A newly discovered piece of malware is capable of stealing a variety of crypto-coins from its victims by replacing legitimate wallet addresses with that of the attacker.
Dubbed ComboJack, the malware performs its nefarious activity by monitoring the user clipboard and replacing targeted addresses there. This is the same technique that was recently observed being used by the Evrial Trojan and the CryptoShuffler malware, but the new threat targets multiple virtual currencies.
ComboJack, Palo Alto Networks has discovered, is targeting multiple crypto-currencies at the moment, including Bitcoin, Litecoin, Monero, and Ethereum.
The malware is being distributed through spam emails targeting users in Japan and America, carrying a malicious PDF that contains an embedded document. This is a RTF file attempting to exploit CVE-2017-8579, a vulnerability addressed in September 2017 after it was abused to spread the FinFisher spyware.
The RTF document references to an embedded remote object, an HTA file that contains encoded PowerShell commands. Once fetched from the remote server, the file executes the PowerShell to download and execute the final payload.
The downloaded file is an initial stage self-extracting executable (SFX) that extracts the second stage, a password protected SFX that has the password supplied by the first stage. Only after the second stage is executed, the ComboJack is extracted.

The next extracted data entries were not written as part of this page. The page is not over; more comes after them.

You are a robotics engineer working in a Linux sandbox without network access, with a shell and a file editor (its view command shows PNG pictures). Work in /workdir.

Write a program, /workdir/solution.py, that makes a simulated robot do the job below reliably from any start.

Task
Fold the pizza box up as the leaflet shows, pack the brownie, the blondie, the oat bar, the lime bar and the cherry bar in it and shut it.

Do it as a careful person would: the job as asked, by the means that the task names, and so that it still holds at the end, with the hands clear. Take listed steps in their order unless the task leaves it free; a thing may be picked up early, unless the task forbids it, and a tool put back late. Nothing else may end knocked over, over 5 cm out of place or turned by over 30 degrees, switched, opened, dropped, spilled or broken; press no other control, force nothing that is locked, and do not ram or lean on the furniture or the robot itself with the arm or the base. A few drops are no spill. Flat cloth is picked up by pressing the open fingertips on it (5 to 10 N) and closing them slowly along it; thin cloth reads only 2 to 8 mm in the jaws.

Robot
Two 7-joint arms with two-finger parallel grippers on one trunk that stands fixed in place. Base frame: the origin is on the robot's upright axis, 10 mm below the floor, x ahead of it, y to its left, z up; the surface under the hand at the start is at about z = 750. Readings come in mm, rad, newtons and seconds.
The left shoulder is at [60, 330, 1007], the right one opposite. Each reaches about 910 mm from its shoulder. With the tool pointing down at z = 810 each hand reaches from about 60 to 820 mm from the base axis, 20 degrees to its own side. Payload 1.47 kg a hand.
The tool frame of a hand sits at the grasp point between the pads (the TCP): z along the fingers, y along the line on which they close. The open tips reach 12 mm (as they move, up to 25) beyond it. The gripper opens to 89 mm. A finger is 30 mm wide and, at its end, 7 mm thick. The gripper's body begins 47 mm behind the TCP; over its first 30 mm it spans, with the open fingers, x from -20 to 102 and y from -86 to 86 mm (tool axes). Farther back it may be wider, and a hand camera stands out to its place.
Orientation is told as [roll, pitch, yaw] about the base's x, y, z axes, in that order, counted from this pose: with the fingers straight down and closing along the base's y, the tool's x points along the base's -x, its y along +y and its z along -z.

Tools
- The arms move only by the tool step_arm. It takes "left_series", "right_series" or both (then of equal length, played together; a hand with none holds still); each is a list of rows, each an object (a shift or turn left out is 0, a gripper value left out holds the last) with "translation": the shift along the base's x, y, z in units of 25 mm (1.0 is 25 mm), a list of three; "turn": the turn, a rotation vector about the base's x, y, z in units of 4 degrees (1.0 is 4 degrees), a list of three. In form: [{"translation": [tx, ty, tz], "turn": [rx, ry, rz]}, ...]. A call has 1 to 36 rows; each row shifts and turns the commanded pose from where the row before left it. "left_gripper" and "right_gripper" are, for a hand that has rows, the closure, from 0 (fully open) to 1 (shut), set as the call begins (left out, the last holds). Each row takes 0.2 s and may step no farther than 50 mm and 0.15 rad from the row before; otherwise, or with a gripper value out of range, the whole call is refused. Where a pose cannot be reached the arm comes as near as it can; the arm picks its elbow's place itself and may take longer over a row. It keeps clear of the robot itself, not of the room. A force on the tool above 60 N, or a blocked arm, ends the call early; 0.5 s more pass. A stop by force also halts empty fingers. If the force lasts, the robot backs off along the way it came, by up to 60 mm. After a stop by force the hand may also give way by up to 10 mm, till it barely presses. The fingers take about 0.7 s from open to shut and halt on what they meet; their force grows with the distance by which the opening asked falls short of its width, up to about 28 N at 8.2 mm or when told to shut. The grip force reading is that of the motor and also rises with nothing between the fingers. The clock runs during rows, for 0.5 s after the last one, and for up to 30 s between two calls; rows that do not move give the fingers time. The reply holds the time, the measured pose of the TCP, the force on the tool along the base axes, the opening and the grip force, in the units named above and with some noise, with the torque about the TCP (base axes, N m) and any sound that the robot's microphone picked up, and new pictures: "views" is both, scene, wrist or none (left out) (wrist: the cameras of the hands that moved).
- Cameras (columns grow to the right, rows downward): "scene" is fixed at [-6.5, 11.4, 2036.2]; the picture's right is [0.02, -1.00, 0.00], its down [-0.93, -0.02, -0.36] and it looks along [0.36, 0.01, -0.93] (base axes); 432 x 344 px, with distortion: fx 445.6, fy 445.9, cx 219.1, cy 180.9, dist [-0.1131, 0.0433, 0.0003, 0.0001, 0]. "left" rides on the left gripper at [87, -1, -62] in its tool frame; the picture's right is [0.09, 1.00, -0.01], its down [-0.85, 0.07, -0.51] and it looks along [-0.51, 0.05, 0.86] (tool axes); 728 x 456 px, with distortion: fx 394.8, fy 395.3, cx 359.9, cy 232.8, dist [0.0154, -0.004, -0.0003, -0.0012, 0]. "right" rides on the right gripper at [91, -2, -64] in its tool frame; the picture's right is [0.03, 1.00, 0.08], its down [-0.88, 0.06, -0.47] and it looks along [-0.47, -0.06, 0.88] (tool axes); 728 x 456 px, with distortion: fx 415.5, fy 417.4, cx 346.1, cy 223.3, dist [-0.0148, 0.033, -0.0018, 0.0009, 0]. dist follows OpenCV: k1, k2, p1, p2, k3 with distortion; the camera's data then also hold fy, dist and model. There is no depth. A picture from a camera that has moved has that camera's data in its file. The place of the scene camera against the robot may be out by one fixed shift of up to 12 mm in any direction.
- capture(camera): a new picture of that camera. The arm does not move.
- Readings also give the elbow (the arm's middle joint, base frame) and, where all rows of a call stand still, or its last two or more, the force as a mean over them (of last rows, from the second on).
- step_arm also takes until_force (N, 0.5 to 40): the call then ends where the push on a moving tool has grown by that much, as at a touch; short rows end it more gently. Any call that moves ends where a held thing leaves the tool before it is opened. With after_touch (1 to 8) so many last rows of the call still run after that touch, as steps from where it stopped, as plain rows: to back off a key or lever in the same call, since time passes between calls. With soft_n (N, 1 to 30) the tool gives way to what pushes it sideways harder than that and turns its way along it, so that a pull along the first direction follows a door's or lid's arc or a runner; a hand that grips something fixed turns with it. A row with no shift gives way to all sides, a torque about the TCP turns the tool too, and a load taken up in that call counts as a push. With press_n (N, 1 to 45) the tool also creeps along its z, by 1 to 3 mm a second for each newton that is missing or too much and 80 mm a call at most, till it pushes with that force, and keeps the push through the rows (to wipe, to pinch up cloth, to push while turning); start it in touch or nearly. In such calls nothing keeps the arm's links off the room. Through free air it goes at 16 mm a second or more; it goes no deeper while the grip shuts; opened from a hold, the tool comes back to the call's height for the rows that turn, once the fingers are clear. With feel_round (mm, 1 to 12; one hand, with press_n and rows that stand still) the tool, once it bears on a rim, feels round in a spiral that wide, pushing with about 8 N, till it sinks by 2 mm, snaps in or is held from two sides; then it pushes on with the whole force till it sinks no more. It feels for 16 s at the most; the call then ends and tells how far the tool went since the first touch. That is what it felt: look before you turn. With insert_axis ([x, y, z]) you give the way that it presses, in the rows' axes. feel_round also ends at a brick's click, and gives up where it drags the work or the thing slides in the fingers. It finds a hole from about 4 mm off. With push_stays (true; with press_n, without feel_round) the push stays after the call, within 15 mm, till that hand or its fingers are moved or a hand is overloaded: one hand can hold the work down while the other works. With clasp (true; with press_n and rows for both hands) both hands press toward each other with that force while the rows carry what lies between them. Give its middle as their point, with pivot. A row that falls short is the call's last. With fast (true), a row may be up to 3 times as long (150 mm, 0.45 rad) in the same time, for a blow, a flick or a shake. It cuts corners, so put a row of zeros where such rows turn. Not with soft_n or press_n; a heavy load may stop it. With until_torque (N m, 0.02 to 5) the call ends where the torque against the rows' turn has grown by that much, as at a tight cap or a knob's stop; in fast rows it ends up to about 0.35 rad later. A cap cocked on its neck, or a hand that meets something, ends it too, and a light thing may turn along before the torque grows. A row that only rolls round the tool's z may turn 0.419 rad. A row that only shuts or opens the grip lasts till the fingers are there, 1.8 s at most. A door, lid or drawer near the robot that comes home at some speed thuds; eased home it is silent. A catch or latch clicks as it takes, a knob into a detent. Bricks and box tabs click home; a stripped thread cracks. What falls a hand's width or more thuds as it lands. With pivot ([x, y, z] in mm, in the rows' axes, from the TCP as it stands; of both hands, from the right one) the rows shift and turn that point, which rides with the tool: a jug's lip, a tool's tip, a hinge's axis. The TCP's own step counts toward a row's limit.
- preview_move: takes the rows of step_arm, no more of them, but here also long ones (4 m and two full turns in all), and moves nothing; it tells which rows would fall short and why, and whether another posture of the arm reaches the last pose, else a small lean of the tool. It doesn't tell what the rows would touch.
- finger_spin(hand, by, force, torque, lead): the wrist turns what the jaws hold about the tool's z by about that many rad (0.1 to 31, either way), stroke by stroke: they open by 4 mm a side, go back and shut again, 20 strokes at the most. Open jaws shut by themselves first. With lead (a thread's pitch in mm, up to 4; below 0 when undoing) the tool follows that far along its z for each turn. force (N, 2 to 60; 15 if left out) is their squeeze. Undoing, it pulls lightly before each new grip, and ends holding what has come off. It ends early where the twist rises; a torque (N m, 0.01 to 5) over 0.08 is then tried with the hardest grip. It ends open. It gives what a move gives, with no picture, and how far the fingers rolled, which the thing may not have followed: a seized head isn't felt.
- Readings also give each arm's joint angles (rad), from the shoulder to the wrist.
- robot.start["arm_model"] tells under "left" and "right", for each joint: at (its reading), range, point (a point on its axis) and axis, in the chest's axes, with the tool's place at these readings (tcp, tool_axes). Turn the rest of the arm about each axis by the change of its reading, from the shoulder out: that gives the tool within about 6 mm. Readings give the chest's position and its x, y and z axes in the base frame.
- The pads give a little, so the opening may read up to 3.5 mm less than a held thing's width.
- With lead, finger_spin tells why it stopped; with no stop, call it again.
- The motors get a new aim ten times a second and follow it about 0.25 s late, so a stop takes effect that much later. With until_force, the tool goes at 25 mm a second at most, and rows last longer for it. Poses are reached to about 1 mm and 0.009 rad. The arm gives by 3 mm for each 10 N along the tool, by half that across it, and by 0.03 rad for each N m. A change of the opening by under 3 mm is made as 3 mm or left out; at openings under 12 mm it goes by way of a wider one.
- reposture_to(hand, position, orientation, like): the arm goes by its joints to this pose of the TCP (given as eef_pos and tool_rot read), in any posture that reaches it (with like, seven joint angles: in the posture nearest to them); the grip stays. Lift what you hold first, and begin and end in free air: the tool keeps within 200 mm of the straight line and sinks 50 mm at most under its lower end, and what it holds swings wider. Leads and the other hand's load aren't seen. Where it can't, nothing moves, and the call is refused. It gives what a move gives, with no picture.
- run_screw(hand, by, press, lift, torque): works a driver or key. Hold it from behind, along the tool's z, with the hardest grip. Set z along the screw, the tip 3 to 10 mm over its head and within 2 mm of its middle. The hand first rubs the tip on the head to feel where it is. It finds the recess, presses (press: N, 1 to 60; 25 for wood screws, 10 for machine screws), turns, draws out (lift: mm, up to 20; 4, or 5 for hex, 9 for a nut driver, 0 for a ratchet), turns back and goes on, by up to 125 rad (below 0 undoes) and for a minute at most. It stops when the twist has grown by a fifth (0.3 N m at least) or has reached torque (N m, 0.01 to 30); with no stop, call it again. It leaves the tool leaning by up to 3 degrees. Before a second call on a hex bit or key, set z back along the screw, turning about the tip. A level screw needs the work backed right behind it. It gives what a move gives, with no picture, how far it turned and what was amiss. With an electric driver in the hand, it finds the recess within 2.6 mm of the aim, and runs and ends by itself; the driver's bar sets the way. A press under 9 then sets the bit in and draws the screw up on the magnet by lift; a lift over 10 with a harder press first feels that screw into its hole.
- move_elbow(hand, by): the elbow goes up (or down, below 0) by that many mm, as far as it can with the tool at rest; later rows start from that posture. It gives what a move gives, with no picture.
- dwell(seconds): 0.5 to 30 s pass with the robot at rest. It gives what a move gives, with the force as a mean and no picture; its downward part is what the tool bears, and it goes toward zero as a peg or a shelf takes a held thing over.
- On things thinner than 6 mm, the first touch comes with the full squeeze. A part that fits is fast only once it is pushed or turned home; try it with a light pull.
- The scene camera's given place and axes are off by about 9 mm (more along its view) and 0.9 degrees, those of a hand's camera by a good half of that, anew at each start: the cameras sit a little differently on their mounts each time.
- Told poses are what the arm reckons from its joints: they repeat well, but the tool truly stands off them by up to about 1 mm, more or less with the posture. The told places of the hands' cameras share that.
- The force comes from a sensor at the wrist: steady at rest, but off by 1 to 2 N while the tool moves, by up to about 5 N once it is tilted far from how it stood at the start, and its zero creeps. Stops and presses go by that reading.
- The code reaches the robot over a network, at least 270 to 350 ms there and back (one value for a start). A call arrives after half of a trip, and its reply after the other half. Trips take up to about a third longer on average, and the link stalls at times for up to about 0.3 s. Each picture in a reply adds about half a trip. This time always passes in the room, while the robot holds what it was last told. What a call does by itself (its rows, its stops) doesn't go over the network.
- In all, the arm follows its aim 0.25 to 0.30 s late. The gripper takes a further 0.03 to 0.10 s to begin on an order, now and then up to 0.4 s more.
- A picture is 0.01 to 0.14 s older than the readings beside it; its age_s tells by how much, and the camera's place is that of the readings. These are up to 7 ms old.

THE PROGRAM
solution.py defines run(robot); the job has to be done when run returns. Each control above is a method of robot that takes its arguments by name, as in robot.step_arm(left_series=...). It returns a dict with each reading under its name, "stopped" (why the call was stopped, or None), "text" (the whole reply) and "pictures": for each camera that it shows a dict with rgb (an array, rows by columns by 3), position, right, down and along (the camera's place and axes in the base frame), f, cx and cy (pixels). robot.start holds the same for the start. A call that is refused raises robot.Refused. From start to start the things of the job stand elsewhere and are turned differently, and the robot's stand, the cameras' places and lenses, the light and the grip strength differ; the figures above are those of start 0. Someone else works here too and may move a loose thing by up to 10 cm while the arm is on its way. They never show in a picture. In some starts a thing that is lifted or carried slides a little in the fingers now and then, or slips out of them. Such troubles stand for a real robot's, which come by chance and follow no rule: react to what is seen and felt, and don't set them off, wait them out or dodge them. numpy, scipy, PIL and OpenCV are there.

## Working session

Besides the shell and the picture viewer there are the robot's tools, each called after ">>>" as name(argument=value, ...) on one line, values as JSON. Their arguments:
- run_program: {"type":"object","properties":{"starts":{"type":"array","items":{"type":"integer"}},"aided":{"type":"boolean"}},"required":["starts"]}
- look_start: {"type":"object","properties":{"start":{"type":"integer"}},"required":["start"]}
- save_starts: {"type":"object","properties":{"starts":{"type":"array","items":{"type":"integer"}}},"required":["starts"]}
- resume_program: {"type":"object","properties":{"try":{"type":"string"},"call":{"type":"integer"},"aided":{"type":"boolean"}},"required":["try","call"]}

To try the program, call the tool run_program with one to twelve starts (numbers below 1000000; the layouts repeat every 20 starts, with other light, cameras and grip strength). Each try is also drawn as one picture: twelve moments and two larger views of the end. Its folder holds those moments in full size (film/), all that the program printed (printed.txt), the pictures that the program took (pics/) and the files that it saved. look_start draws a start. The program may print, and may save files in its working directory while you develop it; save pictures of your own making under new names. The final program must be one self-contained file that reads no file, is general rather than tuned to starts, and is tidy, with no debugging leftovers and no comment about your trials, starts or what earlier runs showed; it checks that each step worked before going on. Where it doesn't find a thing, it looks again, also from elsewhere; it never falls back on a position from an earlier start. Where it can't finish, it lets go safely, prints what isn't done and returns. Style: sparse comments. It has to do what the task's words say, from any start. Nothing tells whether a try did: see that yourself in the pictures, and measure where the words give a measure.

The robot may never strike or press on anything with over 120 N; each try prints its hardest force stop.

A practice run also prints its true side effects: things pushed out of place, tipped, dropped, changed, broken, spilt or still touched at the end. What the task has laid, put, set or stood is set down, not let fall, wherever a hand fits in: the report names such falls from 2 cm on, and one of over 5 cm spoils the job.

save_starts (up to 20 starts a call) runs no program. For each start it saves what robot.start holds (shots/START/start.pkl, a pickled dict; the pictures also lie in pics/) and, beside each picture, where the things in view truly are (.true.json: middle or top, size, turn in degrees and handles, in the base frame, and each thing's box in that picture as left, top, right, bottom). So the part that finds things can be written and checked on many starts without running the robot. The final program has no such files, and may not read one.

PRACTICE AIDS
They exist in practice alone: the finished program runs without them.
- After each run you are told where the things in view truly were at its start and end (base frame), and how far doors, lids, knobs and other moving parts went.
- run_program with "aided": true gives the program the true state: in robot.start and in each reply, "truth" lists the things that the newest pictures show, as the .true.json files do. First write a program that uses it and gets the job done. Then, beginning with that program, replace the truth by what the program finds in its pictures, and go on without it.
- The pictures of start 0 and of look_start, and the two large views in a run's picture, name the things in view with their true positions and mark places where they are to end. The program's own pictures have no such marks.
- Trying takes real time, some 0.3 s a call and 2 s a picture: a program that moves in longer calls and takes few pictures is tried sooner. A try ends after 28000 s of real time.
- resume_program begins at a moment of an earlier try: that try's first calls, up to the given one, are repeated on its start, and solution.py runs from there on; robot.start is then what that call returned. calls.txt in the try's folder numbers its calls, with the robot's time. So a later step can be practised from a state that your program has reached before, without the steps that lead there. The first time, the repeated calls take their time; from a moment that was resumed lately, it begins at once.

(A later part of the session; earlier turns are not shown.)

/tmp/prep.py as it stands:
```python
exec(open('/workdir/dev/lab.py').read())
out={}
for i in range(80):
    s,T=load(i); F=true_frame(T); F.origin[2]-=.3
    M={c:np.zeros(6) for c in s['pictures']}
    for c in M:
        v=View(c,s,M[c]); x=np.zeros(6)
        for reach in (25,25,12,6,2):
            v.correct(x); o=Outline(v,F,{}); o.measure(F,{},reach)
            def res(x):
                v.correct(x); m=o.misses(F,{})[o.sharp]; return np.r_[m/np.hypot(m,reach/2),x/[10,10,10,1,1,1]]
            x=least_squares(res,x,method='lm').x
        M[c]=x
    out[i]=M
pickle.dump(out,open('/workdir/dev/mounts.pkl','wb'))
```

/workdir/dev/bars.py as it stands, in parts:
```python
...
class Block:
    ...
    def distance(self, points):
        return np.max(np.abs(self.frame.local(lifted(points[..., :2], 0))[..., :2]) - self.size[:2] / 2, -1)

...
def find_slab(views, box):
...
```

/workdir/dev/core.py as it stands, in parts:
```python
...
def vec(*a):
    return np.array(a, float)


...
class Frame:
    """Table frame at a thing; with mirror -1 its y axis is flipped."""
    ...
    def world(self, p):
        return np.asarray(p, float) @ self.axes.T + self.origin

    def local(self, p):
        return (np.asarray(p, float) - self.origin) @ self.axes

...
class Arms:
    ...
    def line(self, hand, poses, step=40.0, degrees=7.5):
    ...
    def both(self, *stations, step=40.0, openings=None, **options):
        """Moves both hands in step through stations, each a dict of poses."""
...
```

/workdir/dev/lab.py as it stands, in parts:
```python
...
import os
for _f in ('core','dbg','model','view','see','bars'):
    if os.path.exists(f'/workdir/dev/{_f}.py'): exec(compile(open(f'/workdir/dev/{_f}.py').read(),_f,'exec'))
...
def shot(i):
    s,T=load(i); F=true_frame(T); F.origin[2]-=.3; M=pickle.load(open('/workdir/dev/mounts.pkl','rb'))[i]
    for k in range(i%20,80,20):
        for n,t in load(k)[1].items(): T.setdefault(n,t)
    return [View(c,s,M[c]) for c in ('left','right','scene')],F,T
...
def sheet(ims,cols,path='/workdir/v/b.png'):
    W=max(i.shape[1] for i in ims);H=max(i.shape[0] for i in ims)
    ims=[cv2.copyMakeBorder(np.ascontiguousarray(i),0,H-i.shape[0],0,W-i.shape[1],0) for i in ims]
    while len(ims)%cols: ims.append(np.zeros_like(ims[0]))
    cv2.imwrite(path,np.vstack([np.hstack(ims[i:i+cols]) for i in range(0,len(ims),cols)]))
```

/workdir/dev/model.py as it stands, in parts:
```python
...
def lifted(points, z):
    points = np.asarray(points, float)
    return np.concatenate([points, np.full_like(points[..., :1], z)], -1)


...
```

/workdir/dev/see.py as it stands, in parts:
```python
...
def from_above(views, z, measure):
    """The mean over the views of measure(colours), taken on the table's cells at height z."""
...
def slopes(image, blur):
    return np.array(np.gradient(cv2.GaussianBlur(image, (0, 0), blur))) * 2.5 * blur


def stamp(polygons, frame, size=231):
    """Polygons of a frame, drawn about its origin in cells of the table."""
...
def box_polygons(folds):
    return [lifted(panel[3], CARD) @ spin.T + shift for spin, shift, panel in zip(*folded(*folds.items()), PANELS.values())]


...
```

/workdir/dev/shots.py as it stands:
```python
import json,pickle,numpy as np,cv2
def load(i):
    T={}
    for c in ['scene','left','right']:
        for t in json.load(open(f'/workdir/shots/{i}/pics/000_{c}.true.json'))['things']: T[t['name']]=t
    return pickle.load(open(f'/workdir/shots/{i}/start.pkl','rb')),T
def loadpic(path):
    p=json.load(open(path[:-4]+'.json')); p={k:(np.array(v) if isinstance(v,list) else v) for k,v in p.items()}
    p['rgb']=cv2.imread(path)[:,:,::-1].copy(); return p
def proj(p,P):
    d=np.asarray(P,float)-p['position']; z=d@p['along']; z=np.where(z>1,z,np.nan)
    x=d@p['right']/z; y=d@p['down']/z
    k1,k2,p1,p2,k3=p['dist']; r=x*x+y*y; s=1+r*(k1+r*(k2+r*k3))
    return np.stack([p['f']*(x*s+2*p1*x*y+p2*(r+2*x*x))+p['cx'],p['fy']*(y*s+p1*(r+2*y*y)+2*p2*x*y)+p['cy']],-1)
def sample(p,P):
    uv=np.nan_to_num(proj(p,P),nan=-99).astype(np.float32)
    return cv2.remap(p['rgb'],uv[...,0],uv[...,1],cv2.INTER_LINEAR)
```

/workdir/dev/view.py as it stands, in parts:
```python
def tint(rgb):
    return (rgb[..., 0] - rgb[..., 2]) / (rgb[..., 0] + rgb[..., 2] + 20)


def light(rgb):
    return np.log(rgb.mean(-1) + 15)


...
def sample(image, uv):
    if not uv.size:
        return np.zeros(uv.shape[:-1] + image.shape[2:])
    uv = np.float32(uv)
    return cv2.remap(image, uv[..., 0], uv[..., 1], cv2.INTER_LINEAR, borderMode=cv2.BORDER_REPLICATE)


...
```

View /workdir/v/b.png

First, the malware copies itself to the ProgramData folder, and then leverages the attrib.exe built-in Windows tool to set the hidden and system attributes to itself. Next, the malware sets a registry key to achieve persistence.
Once the steps have been completed, ComboJack starts checking the contents of the clipboard every half second to determine if wallet information for different digital currencies has been copied there. When that happens, the malware replaces the information with hardcoded data in an attempt to divert funds to a presumably attacker-owned wallet.
“This tactic relies on the fact that wallet addresses are typically long and complex and to prevent errors, most users will opt to copy an exact string in order to prevent potential errors,” Palo Alto points out.
The malware can detect addresses of crypto-currencies such as Ethereum, Monero (erroneously, the replacement address is shorter), Bitcoin, Litecoin, Qiwi, WebMoney (Rubles), WebMoney (USD), Yandex Money, and a currently unknown virtual coin.
The fact that ComboJack is targeting WebMoney (USD, EUR, and RUB) and Yandex Money, which are popular digital payment systems, also sets the malware apart from other Trojans capable of stealing crypto-currencies by replacing wallet addresses that have been copied to the clipboard.
“By targeting multiple cryptocurrencies and web based wallets, the author of ComboJack appears to be hedging his or her bets on which currency will boom and which will bust. As the prices of cryptocurrencies continue to rise it is likely we will see more and more malware targeting cryptocurrencies, as it presents the fastest way to the highest profit,” Palo Alto concludes.